OCA Study Visit – Deutsche Borse Prize

I joined the other OCA students at the Photographers gallery for this visit to see the works of the 4 shortlisted artists for the 2017 Prize. What was particularly interesting about this study visit was the opportunity for each student to put forward their work for the views of others. I learned a lot from seeing the work brought along and then giving my views on it and hearing what other students had to say. As I had only started the landscape course 5 days earlier, I didn’t have any images to take with me to submit for comment, but I did outline my thoughts for the ‘Transitions’ project and received encouraging feedback for it.

The four artists shortlisted for the 2017 Prize were Sophie Calle, Dana Lixenberg, Awoiska van der Molen, and Taiyo Onorato and Nico Krebs.

For this post I will concentrate on the work of Awoiska van der Molen as her work was concerned with landscape. According to the gallery leaflet van der Molen “explores ideas of place allowing them to impress upon her specific emotional and physical qualities”. She spends extended periods in isolation in remote locations, allowing the landscape to impress upon her rather than imposing any pre-determined views on the landscape.

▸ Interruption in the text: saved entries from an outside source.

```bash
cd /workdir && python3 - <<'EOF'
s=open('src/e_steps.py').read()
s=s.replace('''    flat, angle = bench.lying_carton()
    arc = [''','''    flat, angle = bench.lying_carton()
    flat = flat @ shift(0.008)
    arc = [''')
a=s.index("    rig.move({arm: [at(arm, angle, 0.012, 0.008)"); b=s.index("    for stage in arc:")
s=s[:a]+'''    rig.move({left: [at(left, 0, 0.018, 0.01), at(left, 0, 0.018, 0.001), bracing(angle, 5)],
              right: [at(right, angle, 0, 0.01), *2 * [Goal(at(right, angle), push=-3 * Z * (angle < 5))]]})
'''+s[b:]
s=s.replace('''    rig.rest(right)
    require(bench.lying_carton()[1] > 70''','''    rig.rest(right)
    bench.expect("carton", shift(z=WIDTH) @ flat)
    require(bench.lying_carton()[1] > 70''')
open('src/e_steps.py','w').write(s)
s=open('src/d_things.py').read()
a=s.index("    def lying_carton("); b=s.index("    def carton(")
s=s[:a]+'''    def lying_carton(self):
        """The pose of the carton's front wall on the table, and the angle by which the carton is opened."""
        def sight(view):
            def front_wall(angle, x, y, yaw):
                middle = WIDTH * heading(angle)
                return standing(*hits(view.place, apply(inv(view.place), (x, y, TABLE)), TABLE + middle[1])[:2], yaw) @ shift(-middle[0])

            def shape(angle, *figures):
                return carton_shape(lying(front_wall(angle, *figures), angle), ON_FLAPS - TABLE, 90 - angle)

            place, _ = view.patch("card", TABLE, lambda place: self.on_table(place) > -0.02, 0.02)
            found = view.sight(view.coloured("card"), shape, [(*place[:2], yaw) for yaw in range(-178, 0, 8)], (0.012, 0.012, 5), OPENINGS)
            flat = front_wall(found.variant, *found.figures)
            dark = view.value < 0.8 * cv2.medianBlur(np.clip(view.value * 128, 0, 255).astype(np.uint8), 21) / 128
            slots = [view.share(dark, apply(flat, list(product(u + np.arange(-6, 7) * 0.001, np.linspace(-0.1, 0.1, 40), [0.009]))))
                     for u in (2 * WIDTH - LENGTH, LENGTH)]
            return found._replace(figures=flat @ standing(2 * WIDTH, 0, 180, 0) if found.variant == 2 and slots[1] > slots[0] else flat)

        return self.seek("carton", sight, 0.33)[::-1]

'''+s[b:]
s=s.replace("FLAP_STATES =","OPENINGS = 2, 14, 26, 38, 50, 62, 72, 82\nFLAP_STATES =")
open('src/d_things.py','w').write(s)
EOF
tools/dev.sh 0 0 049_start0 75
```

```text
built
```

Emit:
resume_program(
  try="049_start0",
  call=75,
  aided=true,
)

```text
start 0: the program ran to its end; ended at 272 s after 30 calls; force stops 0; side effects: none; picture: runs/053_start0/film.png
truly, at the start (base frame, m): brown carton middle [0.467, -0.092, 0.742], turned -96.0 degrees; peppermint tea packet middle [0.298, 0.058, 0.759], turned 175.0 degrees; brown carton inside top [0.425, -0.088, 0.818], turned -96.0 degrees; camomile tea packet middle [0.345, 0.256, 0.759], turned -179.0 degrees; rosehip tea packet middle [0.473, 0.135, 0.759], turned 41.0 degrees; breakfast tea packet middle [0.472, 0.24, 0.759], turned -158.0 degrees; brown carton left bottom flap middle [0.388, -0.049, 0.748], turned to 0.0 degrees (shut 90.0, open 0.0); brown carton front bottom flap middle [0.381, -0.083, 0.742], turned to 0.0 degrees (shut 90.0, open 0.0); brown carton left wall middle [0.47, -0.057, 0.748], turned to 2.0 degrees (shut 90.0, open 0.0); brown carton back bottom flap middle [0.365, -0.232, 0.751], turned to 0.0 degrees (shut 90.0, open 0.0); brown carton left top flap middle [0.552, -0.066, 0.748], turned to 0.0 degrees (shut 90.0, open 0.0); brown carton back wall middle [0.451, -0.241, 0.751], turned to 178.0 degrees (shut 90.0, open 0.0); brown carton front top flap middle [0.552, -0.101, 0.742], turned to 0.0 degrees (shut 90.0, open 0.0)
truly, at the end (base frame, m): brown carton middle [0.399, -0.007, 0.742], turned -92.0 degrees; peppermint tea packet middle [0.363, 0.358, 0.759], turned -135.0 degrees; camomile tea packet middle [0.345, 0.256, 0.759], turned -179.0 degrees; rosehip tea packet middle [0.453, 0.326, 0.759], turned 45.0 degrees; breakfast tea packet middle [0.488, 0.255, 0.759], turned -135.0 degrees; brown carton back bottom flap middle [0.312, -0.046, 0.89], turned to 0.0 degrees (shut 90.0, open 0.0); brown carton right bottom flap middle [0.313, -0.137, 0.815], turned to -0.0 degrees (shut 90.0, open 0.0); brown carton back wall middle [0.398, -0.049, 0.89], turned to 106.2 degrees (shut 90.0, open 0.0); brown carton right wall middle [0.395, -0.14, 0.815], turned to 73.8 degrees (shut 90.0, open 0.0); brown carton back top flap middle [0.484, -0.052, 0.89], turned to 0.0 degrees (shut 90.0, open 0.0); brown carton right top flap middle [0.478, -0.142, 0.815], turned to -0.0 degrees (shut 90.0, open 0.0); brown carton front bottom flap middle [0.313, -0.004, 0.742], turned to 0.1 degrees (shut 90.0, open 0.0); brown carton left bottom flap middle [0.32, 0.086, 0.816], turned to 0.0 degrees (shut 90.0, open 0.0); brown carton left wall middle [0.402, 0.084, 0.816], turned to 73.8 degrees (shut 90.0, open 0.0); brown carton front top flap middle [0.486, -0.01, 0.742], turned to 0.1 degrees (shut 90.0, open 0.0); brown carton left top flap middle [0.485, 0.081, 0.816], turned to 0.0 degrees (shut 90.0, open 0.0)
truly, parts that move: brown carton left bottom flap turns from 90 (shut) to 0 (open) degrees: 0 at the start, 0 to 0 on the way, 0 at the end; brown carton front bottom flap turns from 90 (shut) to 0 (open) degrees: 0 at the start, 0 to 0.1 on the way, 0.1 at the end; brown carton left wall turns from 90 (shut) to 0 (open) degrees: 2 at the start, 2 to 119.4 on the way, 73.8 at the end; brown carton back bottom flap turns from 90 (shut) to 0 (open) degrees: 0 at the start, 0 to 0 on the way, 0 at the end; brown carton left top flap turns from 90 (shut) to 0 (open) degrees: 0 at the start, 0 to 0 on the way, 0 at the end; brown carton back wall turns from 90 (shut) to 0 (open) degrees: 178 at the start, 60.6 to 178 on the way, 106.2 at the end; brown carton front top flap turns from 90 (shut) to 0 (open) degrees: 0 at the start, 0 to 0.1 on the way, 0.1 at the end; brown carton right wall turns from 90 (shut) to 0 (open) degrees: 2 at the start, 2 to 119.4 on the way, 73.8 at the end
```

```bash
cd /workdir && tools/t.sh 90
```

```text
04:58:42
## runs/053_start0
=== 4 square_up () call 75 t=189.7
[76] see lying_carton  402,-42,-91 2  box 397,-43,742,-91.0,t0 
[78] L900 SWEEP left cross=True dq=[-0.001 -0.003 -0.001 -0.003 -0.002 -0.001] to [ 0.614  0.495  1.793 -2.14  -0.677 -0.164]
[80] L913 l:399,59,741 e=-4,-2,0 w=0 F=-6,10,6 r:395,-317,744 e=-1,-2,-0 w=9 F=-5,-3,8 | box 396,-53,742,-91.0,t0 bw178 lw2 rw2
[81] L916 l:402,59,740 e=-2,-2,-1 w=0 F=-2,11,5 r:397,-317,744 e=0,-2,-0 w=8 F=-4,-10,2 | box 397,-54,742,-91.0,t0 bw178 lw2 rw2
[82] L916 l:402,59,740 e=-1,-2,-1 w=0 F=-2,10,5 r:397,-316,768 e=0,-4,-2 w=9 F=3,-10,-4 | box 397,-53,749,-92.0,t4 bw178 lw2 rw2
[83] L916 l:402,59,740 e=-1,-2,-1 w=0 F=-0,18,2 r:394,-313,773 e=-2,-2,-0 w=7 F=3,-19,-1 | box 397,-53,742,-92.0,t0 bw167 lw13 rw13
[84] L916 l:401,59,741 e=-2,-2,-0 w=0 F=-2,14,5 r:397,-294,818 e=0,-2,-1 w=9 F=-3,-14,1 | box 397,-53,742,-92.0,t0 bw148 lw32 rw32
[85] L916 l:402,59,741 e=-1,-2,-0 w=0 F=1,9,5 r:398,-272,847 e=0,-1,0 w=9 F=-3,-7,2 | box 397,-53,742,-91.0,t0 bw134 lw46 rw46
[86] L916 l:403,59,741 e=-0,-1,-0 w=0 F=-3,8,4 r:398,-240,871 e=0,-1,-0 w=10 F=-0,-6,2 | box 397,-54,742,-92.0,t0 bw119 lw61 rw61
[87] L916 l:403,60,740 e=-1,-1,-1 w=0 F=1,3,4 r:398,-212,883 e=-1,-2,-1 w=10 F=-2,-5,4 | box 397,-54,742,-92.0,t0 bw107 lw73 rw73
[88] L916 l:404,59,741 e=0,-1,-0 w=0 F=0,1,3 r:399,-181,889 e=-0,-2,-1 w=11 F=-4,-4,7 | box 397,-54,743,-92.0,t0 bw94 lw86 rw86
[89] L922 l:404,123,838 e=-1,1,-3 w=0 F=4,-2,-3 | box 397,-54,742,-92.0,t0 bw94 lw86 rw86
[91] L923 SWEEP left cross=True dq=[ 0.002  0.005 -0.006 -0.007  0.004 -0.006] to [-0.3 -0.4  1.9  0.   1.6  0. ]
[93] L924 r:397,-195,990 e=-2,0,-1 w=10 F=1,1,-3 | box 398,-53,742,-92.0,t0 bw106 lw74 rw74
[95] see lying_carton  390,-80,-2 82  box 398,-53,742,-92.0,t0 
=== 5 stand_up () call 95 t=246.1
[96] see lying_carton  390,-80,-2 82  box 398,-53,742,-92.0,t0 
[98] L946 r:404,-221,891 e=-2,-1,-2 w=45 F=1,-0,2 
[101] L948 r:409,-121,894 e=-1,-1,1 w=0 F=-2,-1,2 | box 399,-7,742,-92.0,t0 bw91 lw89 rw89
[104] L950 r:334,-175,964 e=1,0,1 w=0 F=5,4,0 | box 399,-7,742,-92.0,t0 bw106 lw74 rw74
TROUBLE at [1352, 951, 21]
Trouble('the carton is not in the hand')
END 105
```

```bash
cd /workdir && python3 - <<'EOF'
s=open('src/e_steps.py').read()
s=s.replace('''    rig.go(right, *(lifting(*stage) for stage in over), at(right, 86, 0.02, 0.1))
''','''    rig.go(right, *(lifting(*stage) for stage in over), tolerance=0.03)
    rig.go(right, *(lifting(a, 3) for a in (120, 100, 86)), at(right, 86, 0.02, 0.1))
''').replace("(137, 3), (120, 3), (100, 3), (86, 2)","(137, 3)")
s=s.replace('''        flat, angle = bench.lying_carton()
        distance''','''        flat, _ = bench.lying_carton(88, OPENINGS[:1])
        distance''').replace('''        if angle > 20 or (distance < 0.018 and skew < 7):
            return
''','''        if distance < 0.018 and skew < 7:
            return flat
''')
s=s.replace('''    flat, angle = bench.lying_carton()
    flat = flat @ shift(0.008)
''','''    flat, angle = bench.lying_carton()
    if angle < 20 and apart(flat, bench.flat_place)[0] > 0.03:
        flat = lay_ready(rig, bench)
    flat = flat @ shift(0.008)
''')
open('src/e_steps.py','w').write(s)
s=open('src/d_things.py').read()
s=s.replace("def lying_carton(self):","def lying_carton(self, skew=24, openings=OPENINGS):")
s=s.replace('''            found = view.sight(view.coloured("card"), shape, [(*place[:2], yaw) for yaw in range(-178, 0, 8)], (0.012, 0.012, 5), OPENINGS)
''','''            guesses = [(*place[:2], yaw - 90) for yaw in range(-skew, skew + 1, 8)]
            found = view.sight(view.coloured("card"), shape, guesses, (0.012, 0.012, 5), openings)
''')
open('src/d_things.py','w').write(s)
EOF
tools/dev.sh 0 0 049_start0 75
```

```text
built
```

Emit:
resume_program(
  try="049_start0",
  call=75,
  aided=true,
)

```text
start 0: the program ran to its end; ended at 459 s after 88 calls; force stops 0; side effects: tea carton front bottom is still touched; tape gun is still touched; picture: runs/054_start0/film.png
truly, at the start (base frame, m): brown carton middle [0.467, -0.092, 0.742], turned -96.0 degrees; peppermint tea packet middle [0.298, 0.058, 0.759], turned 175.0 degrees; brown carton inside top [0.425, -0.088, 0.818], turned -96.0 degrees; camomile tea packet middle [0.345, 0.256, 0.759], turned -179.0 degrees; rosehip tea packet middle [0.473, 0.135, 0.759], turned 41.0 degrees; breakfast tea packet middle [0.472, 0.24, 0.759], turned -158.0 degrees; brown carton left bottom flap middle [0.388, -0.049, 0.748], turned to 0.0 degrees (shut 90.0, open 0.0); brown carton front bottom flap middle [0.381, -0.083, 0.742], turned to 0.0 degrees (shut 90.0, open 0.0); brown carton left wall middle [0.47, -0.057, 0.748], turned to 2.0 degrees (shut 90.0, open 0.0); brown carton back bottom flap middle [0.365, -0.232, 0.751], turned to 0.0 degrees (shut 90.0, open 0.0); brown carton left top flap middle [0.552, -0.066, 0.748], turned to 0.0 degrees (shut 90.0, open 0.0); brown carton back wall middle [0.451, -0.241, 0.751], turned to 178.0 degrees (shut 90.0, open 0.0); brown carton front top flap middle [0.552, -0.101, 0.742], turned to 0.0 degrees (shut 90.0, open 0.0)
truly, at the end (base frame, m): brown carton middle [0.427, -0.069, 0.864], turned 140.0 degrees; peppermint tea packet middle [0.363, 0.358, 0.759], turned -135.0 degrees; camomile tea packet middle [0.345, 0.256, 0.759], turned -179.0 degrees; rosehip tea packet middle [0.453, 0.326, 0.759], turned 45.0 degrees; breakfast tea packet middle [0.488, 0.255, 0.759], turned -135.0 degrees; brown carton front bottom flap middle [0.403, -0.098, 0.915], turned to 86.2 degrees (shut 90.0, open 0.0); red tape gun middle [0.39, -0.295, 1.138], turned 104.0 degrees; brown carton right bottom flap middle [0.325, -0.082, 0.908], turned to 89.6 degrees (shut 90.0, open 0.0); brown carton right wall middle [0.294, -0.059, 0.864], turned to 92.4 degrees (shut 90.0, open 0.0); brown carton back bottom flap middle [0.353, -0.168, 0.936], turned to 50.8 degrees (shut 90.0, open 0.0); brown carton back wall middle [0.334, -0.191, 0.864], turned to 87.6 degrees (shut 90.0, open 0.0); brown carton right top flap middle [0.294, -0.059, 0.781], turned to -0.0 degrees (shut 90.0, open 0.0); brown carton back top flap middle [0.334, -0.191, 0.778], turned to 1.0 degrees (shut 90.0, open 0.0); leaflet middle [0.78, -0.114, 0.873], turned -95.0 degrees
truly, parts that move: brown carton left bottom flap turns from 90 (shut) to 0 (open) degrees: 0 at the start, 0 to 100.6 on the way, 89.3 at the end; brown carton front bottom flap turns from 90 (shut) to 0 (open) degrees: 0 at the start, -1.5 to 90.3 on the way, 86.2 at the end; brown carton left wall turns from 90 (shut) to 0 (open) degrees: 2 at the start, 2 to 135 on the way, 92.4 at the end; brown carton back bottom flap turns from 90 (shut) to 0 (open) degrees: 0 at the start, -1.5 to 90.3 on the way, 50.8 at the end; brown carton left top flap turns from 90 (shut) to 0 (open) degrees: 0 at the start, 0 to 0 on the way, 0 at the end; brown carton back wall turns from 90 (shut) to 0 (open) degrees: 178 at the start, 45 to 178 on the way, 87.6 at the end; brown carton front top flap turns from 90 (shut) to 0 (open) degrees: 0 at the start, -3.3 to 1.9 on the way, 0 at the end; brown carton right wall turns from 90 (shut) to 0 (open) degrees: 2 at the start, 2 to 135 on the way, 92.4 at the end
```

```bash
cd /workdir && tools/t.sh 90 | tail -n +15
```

The results were some stunning black and white, silver gelatin prints. The images seem to draw you in, embrace you with the landscape as you view them, you could almost be on a ‘viewing platform’ as you look at them. Except that you aren’t, you can’t be as they are images of solitude mainly with (apart from one exception) no signs of human presence or intervention.

Displayed as large scale prints in the gallery, they are very powerful representations of the surrounding environment whether of forest or rock faces, allowing the force of the environment to impose itself on the viewer.